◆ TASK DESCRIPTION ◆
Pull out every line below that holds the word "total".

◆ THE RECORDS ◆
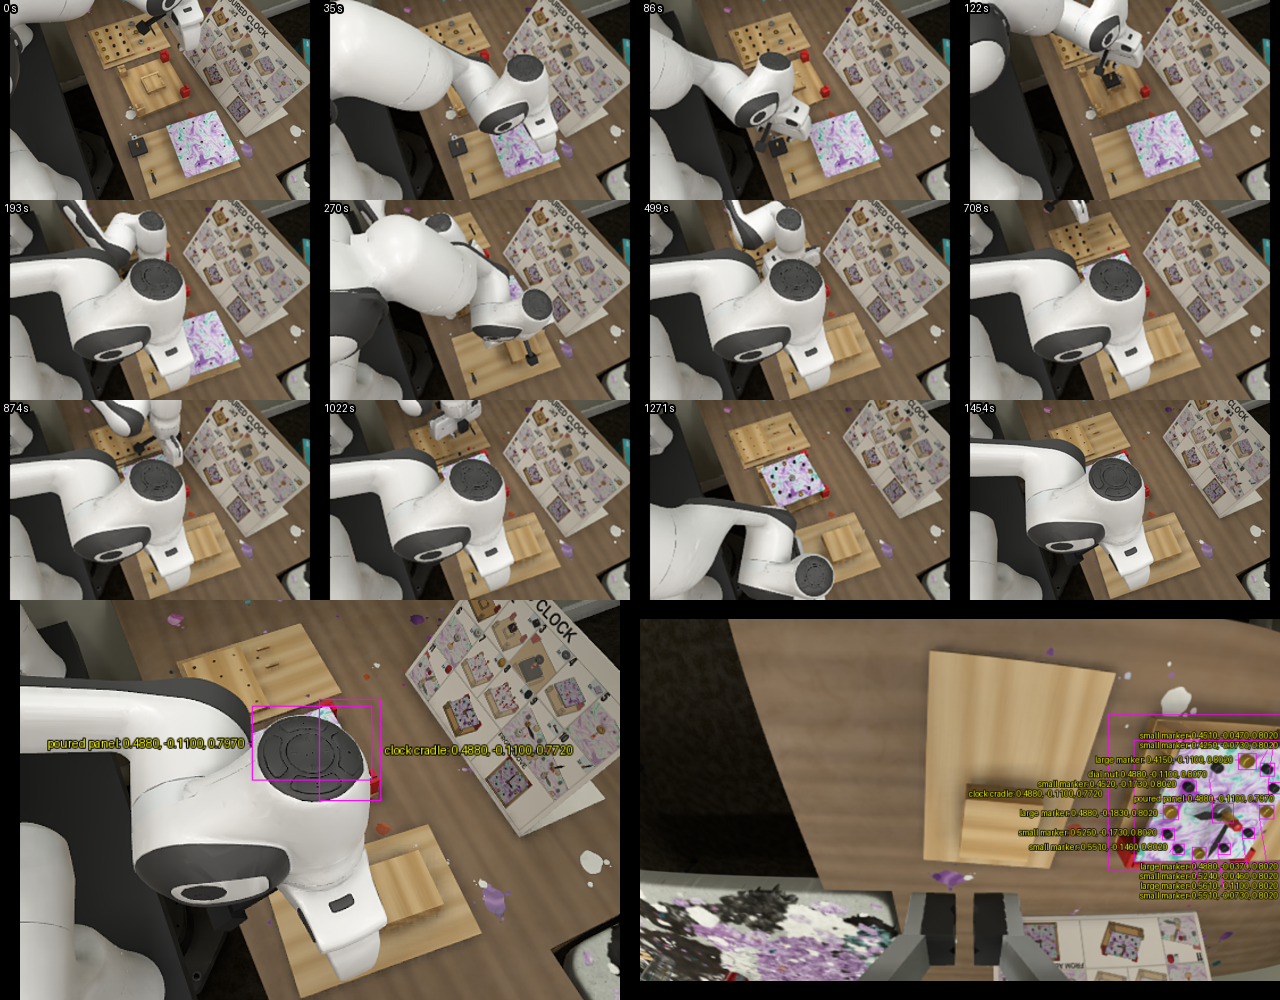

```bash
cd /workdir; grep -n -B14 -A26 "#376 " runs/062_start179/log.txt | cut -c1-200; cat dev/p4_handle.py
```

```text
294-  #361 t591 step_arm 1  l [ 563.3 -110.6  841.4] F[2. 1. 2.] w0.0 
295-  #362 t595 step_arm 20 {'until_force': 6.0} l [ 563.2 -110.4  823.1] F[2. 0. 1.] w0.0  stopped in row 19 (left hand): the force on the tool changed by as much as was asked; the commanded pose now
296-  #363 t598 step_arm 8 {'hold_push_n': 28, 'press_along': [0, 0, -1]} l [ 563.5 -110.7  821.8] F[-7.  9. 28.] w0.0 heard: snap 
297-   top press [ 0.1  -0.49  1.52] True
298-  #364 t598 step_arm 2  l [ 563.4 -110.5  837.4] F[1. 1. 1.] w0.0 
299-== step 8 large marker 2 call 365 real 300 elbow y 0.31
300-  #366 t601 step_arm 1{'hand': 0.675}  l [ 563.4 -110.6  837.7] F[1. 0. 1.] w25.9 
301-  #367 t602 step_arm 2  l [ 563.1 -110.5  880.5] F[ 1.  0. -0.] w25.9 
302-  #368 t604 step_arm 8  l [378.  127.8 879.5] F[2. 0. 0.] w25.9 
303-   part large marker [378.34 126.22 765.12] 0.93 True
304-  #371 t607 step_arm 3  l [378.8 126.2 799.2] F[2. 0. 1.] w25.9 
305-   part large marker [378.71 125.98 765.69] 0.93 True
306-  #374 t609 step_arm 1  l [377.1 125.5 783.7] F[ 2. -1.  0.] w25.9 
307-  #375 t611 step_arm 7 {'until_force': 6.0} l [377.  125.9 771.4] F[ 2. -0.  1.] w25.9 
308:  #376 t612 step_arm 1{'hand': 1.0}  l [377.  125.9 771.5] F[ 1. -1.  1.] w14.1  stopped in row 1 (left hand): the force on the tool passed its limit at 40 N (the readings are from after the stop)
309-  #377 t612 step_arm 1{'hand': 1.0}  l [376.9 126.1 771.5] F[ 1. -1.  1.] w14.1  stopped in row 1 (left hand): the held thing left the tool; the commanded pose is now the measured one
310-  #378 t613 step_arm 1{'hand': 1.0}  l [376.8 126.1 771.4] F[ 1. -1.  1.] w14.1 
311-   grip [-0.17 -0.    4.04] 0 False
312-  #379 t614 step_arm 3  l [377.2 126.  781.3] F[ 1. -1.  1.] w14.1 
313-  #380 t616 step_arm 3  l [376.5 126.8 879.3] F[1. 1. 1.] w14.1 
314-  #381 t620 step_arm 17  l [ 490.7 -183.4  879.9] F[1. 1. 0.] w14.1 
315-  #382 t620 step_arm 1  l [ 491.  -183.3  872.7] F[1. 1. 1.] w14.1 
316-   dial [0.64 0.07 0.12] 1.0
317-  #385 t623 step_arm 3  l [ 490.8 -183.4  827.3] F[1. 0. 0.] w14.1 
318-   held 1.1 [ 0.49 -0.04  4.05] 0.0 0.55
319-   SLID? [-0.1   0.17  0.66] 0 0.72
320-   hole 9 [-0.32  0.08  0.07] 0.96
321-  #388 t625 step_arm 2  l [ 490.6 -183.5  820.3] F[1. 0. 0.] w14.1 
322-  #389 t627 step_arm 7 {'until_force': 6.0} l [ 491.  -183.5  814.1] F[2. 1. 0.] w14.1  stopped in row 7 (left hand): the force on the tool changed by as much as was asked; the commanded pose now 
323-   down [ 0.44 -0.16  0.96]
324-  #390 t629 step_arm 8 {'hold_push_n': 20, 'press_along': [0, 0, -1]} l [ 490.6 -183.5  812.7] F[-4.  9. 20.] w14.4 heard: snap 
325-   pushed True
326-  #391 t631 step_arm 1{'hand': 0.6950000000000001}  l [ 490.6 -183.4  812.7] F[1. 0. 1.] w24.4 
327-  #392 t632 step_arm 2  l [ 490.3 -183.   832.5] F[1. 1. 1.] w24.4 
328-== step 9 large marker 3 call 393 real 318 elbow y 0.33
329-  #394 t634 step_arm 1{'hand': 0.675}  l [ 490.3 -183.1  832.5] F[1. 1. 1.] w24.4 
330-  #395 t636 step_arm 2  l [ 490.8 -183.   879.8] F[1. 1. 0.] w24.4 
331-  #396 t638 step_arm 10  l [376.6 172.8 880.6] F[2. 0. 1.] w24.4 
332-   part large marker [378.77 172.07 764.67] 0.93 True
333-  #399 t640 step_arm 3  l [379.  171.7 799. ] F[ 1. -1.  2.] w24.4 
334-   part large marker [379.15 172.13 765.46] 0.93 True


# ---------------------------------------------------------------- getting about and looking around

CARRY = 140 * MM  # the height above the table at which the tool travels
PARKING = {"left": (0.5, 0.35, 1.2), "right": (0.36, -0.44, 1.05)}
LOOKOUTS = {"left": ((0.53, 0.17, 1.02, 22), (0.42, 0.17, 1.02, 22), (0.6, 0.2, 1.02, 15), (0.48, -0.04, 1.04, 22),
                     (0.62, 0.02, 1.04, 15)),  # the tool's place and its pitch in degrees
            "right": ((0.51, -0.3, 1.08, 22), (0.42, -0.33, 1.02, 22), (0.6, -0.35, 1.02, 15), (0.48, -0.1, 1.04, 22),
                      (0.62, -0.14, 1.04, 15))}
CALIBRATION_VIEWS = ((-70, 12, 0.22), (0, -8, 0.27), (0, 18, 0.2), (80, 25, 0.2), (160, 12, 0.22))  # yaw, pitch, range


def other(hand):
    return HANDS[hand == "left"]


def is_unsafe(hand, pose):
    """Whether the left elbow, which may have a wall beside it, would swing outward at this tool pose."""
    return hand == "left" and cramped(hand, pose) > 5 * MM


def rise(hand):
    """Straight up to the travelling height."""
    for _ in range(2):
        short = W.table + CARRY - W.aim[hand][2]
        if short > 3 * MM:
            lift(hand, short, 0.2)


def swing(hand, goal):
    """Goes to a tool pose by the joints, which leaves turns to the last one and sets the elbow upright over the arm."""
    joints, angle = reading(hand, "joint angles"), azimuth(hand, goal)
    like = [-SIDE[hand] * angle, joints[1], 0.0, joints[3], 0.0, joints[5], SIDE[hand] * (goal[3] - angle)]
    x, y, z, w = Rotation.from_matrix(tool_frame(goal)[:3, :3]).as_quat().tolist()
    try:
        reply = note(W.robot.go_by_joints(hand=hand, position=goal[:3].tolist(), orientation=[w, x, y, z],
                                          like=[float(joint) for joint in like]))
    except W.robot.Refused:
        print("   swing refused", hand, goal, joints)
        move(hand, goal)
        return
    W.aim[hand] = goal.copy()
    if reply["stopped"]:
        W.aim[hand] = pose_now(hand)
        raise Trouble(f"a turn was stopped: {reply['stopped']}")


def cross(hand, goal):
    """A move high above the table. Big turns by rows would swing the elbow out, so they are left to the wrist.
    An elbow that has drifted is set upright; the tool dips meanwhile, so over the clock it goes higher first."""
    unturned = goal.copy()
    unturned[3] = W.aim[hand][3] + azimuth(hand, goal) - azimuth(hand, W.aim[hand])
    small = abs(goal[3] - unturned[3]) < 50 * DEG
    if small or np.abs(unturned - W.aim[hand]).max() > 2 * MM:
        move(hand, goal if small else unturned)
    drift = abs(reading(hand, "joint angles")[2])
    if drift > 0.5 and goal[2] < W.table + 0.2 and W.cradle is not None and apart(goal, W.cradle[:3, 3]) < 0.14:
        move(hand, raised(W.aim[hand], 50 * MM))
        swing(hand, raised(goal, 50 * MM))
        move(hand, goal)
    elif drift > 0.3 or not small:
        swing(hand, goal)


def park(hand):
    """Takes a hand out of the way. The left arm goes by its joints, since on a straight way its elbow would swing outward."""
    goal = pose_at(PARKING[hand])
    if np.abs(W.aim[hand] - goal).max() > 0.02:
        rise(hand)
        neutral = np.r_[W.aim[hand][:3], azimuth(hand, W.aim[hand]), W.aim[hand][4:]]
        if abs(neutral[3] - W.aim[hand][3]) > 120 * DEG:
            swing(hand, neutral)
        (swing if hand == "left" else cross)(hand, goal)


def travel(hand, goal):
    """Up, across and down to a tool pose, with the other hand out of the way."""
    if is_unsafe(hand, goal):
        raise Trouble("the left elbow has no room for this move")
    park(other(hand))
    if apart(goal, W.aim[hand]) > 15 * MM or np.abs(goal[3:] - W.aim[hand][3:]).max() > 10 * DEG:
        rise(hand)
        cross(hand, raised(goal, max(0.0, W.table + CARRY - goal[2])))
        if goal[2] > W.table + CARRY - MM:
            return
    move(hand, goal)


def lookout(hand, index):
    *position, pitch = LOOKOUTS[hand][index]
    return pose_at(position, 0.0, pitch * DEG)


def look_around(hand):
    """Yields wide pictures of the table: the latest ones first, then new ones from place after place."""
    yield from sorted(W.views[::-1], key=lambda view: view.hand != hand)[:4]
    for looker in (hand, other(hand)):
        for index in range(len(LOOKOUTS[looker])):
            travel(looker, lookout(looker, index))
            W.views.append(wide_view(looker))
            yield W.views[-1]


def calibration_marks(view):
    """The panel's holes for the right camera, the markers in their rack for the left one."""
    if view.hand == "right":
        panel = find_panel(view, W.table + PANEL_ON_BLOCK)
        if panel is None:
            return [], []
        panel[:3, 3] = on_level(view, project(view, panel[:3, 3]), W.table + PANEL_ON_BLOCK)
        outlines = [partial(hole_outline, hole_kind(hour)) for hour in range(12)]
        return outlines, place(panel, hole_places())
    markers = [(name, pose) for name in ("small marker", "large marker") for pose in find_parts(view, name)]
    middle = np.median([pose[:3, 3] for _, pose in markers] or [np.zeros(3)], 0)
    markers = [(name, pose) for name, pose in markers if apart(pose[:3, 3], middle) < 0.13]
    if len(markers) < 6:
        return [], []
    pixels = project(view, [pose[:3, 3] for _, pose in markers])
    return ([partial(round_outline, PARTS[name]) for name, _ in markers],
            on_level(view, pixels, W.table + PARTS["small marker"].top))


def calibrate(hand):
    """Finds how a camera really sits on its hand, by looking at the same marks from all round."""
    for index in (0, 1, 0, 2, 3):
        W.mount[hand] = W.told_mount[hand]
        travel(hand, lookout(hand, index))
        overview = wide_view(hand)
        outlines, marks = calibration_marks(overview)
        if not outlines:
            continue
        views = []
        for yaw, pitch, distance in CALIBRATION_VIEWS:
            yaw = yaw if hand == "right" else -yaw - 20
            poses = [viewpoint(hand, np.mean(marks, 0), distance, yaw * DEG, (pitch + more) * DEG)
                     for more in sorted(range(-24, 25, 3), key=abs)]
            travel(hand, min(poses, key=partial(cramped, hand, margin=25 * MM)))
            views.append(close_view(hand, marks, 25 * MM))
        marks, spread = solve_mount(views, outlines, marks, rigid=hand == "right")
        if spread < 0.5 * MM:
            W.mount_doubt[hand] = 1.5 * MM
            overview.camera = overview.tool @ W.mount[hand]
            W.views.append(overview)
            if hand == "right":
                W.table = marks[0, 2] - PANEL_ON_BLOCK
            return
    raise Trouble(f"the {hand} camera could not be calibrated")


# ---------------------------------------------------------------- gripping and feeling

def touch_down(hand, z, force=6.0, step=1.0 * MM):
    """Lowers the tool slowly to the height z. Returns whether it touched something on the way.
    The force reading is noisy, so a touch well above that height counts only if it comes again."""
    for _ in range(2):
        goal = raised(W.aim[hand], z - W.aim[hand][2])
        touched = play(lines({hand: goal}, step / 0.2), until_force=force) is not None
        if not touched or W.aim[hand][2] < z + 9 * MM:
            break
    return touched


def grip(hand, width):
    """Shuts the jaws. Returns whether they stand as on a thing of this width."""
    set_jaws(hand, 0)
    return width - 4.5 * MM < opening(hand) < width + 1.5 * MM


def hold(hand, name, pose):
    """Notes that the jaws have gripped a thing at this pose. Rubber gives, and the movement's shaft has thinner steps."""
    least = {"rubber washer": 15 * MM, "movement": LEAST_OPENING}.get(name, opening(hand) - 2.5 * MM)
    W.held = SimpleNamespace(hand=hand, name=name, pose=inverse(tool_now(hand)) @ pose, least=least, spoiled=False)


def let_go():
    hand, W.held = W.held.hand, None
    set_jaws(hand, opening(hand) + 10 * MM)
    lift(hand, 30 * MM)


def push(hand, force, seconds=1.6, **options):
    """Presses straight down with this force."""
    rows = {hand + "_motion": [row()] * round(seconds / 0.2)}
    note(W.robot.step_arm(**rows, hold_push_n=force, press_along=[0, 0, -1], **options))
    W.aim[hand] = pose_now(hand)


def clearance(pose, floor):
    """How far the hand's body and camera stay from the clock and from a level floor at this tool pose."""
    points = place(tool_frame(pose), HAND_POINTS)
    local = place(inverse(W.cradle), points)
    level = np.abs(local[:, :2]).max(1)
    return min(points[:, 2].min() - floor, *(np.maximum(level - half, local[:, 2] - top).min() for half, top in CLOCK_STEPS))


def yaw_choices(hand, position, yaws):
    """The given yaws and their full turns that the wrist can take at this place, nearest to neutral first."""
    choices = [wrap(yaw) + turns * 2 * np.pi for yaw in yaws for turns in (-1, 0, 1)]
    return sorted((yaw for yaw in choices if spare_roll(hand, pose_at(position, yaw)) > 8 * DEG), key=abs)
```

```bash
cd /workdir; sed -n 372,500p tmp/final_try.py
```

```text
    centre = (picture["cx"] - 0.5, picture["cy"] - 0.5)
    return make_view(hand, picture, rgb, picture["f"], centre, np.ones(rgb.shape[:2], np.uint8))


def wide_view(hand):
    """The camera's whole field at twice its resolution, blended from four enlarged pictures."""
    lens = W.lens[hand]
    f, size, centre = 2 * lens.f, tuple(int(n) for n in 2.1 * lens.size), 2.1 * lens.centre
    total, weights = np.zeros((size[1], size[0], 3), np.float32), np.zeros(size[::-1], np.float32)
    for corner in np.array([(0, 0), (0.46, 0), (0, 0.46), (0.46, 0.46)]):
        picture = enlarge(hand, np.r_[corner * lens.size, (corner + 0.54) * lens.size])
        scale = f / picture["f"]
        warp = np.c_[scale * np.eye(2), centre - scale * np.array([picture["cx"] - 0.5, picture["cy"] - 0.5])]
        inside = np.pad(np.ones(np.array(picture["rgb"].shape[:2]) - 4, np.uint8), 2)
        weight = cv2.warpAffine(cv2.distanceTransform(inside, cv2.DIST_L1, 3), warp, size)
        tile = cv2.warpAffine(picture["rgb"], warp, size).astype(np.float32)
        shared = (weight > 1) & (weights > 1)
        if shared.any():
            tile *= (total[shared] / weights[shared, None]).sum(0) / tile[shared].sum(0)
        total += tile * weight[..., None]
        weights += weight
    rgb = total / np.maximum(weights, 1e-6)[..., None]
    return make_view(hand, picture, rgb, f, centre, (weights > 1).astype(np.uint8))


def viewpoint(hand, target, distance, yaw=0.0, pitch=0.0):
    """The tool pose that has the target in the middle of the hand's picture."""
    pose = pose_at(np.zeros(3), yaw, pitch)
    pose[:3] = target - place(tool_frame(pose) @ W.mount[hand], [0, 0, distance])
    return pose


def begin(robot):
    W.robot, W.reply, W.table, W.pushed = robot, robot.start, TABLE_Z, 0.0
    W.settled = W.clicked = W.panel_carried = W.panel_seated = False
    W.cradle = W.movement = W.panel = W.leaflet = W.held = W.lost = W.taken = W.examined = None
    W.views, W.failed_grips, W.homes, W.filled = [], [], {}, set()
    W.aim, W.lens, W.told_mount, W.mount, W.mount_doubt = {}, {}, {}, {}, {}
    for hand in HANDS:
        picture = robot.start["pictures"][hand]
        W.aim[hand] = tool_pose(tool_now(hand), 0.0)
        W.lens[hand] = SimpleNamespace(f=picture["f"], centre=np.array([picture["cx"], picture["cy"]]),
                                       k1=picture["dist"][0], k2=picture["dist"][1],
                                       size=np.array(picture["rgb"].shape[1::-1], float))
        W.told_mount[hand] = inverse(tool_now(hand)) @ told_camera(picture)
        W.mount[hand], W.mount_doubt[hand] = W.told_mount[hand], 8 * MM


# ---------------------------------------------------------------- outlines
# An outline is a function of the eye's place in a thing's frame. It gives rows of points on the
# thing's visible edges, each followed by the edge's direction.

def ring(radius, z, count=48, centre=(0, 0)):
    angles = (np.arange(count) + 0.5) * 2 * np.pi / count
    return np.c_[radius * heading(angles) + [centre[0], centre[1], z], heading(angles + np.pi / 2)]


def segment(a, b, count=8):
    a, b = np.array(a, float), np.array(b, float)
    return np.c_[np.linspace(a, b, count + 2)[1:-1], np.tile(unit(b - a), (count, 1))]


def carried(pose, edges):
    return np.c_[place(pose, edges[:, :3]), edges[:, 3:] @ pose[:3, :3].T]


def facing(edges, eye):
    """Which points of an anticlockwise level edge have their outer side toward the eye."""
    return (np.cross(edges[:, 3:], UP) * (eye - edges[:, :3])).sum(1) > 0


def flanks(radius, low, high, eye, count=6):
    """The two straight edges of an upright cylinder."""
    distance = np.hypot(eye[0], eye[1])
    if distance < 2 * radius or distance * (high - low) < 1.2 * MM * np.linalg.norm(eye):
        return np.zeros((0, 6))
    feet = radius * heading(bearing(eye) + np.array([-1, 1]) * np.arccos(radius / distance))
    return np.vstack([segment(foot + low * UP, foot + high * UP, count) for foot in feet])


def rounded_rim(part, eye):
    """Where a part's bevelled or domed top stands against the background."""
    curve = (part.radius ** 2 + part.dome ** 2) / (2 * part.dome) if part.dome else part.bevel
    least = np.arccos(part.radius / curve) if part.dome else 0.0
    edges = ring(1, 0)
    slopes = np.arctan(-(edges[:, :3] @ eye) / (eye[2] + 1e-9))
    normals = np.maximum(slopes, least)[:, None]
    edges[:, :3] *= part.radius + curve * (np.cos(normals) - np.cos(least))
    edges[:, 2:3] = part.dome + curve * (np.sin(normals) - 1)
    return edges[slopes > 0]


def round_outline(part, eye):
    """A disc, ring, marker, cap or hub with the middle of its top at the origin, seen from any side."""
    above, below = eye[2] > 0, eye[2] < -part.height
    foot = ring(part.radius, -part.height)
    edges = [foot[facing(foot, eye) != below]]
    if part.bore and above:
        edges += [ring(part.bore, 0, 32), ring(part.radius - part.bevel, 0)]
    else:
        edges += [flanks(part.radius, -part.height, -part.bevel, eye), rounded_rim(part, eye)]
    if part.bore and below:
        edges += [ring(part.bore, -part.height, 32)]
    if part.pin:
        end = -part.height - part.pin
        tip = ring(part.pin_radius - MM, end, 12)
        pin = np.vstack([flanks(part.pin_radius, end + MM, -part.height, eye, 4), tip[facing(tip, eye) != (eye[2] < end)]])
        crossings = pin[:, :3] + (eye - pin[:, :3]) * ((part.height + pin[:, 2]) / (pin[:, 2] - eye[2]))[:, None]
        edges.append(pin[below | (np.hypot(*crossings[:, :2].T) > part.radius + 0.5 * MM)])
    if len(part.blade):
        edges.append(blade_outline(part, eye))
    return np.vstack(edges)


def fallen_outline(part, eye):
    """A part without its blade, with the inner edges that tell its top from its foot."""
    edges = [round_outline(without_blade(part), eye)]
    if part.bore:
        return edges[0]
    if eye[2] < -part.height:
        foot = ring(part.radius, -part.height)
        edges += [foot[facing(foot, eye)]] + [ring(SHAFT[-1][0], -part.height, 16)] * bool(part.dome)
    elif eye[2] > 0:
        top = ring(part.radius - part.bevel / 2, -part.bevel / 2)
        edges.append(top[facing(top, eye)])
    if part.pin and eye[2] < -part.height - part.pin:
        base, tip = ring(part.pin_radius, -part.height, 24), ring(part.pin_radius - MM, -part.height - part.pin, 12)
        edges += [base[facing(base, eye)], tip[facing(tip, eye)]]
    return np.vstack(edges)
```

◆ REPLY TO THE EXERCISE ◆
    total, weights = np.zeros((size[1], size[0], 3), np.float32), np.zeros(size[::-1], np.float32)
            tile *= (total[shared] / weights[shared, None]).sum(0) / tile[shared].sum(0)
        total += tile * weight[..., None]
    rgb = total / np.maximum(weights, 1e-6)[..., None]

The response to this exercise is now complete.